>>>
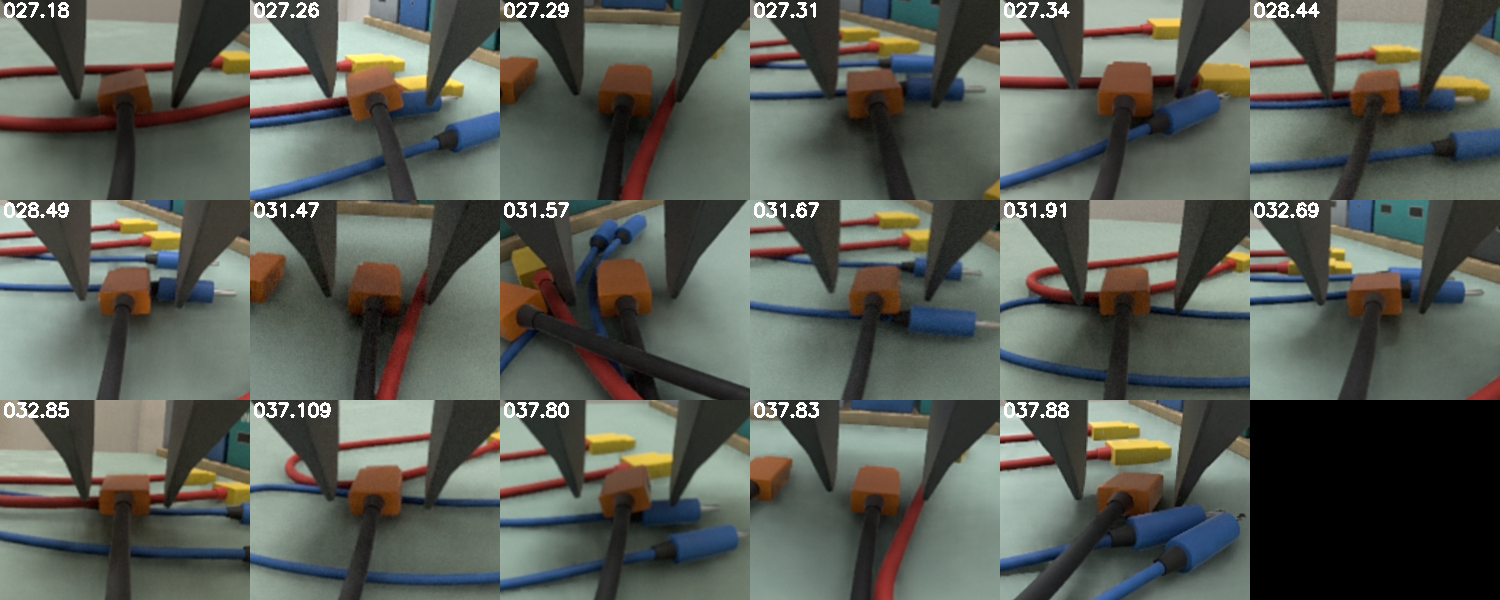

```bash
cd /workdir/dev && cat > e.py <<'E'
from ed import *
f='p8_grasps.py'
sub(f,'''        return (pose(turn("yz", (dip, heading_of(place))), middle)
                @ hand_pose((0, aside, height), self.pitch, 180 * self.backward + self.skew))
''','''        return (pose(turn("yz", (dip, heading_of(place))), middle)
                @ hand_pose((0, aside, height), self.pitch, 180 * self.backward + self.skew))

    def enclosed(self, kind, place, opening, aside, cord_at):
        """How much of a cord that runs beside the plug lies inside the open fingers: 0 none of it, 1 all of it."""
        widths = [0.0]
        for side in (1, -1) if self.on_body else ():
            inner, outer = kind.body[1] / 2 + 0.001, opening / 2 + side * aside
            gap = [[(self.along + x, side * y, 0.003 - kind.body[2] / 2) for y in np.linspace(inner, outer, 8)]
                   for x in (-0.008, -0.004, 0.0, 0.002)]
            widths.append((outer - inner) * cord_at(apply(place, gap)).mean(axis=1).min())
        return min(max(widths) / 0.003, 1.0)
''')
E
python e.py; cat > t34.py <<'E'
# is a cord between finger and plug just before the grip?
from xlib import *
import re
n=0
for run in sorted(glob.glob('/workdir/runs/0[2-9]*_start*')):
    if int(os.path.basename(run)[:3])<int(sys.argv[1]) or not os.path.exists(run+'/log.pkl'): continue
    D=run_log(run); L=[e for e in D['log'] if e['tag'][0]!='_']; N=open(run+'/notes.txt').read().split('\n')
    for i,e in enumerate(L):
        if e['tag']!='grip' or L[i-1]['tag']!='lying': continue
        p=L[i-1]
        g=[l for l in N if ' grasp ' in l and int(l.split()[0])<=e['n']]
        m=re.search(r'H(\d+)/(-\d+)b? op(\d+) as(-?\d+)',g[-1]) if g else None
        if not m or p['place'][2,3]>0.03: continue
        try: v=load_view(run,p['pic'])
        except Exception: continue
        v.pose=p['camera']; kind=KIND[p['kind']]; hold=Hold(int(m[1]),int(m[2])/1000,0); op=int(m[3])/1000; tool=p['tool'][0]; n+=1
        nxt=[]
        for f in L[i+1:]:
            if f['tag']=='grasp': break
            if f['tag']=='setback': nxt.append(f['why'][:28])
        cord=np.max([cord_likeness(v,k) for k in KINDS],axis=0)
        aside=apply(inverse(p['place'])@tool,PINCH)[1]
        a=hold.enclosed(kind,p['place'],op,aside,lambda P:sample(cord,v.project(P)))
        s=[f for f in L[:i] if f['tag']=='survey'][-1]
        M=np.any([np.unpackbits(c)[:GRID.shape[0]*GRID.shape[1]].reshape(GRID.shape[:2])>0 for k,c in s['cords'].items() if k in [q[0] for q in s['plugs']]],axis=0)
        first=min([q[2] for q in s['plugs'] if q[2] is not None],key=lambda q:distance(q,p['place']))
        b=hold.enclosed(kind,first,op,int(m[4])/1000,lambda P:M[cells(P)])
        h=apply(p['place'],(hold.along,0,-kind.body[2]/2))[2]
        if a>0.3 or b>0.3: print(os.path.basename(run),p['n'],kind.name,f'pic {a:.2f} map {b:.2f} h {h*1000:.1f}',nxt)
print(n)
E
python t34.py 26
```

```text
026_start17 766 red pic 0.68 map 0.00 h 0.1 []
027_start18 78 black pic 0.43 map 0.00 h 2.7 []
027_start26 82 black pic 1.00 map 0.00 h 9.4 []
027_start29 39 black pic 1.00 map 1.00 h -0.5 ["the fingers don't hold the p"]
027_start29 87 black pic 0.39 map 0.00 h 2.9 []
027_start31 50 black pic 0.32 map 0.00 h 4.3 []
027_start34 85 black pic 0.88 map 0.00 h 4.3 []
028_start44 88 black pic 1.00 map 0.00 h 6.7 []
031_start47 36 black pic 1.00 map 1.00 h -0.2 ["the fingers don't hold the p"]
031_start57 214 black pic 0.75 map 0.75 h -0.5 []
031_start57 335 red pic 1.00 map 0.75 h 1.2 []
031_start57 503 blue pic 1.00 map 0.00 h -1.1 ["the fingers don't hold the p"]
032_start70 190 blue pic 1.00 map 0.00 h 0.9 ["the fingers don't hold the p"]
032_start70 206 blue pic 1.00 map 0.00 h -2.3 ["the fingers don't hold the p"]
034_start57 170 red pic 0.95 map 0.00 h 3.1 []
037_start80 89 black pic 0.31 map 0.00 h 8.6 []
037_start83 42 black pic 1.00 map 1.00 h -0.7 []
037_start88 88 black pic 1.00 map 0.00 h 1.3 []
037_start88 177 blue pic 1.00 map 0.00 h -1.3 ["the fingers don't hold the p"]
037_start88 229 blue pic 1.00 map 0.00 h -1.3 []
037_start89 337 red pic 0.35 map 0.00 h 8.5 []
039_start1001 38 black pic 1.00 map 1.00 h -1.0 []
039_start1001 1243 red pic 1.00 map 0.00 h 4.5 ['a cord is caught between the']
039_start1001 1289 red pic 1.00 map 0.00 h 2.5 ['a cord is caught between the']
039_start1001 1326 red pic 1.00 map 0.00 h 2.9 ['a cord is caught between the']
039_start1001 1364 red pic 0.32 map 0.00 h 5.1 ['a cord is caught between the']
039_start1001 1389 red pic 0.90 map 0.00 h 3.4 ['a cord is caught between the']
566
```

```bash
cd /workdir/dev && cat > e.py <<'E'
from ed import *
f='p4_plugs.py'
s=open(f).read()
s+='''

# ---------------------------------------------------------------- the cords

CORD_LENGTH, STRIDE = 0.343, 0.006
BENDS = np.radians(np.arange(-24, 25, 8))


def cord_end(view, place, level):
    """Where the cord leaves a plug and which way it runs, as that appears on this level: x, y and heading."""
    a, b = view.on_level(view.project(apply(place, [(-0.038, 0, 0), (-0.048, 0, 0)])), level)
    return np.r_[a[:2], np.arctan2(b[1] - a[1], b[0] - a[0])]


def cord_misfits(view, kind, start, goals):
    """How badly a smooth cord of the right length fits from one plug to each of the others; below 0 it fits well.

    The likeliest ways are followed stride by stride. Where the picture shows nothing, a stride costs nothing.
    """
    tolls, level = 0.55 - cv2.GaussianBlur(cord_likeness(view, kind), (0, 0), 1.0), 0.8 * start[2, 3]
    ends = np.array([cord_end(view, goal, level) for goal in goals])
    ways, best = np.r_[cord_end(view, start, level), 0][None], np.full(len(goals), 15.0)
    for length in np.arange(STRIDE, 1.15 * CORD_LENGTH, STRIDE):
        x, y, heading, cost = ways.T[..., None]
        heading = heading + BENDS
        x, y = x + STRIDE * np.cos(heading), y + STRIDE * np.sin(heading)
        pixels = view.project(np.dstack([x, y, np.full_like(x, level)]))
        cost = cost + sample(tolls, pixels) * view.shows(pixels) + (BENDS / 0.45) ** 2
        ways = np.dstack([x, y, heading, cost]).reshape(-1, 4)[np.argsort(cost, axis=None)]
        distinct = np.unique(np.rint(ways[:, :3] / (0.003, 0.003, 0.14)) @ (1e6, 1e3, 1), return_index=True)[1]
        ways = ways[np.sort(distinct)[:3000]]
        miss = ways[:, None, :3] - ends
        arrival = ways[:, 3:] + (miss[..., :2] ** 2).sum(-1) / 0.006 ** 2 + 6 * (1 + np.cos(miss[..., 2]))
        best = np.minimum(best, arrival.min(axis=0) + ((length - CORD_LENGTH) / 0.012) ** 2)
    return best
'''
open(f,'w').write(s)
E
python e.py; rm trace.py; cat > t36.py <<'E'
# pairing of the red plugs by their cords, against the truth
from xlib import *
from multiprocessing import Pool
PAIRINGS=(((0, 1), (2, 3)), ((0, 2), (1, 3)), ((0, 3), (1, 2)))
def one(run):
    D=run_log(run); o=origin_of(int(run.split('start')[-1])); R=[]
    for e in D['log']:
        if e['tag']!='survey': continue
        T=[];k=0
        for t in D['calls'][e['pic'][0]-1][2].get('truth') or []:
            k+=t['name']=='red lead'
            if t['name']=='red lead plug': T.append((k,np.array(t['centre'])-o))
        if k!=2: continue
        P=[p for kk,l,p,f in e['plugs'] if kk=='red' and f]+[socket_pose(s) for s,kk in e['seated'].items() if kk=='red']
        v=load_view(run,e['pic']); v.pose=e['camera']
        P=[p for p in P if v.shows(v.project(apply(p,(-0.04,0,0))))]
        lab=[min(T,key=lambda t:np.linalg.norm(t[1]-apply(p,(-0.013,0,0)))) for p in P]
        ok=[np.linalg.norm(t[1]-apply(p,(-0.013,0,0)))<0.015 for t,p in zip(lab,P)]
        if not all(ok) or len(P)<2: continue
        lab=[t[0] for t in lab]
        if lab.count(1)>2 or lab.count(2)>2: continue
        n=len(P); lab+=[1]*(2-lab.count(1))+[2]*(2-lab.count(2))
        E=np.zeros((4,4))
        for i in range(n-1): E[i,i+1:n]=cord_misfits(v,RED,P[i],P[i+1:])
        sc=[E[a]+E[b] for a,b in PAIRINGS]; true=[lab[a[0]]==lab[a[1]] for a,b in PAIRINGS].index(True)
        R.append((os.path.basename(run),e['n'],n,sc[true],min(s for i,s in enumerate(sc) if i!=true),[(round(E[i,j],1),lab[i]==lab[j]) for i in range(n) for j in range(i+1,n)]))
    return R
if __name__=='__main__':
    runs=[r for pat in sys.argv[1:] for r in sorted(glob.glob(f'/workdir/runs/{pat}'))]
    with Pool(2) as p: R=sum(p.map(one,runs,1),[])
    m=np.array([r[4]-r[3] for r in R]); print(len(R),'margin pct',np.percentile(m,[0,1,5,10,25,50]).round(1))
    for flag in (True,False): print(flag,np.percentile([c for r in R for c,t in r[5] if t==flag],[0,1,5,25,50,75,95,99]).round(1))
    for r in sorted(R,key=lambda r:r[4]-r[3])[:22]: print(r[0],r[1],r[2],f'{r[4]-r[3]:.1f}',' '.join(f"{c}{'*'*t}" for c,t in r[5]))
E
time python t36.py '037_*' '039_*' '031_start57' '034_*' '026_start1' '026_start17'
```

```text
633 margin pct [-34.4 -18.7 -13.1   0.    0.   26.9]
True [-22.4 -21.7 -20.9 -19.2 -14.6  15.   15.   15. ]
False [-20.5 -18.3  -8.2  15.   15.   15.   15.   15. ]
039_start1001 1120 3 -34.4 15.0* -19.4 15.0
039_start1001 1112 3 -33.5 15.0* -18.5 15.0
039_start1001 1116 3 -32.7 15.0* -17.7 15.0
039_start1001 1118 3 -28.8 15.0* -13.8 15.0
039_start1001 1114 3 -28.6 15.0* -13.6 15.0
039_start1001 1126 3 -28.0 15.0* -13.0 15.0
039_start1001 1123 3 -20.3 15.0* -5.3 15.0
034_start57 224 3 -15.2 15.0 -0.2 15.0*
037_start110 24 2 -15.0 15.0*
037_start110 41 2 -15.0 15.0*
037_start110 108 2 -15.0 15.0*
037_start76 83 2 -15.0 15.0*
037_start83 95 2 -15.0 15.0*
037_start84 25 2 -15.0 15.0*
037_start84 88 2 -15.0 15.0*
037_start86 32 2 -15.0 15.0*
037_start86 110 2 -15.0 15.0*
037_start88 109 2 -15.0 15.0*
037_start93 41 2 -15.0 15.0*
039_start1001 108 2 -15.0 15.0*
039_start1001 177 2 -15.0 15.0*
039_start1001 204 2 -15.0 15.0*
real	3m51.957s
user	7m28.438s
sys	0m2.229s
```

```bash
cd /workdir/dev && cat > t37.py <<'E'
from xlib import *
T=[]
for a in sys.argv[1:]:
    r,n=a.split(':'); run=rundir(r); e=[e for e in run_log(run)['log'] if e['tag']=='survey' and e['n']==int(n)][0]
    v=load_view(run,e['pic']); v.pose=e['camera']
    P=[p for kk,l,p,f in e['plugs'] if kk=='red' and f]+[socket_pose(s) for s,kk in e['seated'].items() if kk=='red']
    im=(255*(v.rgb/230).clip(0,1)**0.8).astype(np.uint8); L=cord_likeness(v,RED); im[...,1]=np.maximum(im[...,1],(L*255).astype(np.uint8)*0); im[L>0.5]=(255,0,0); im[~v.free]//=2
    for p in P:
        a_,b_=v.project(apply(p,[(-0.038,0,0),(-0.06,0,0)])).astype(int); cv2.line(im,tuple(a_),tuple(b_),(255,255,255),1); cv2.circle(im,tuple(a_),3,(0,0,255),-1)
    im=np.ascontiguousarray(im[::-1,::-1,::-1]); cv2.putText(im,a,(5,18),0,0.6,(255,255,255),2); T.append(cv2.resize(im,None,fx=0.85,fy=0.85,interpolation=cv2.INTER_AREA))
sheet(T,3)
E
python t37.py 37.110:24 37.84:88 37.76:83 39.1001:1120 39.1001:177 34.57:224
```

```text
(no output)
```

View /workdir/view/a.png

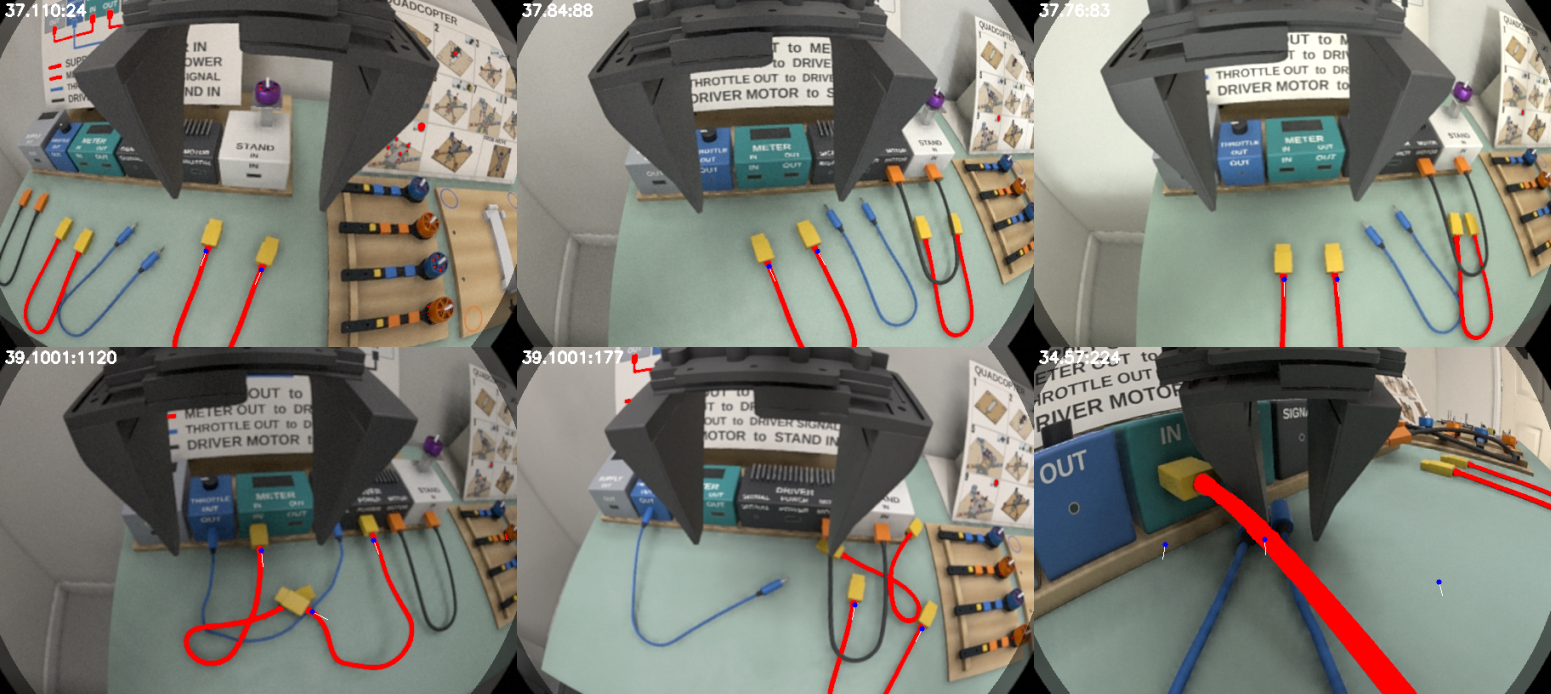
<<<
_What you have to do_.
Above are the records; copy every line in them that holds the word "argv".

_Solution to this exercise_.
    if int(os.path.basename(run)[:3])<int(sys.argv[1]) or not os.path.exists(run+'/log.pkl'): continue
    runs=[r for pat in sys.argv[1:] for r in sorted(glob.glob(f'/workdir/runs/{pat}'))]
for a in sys.argv[1:]:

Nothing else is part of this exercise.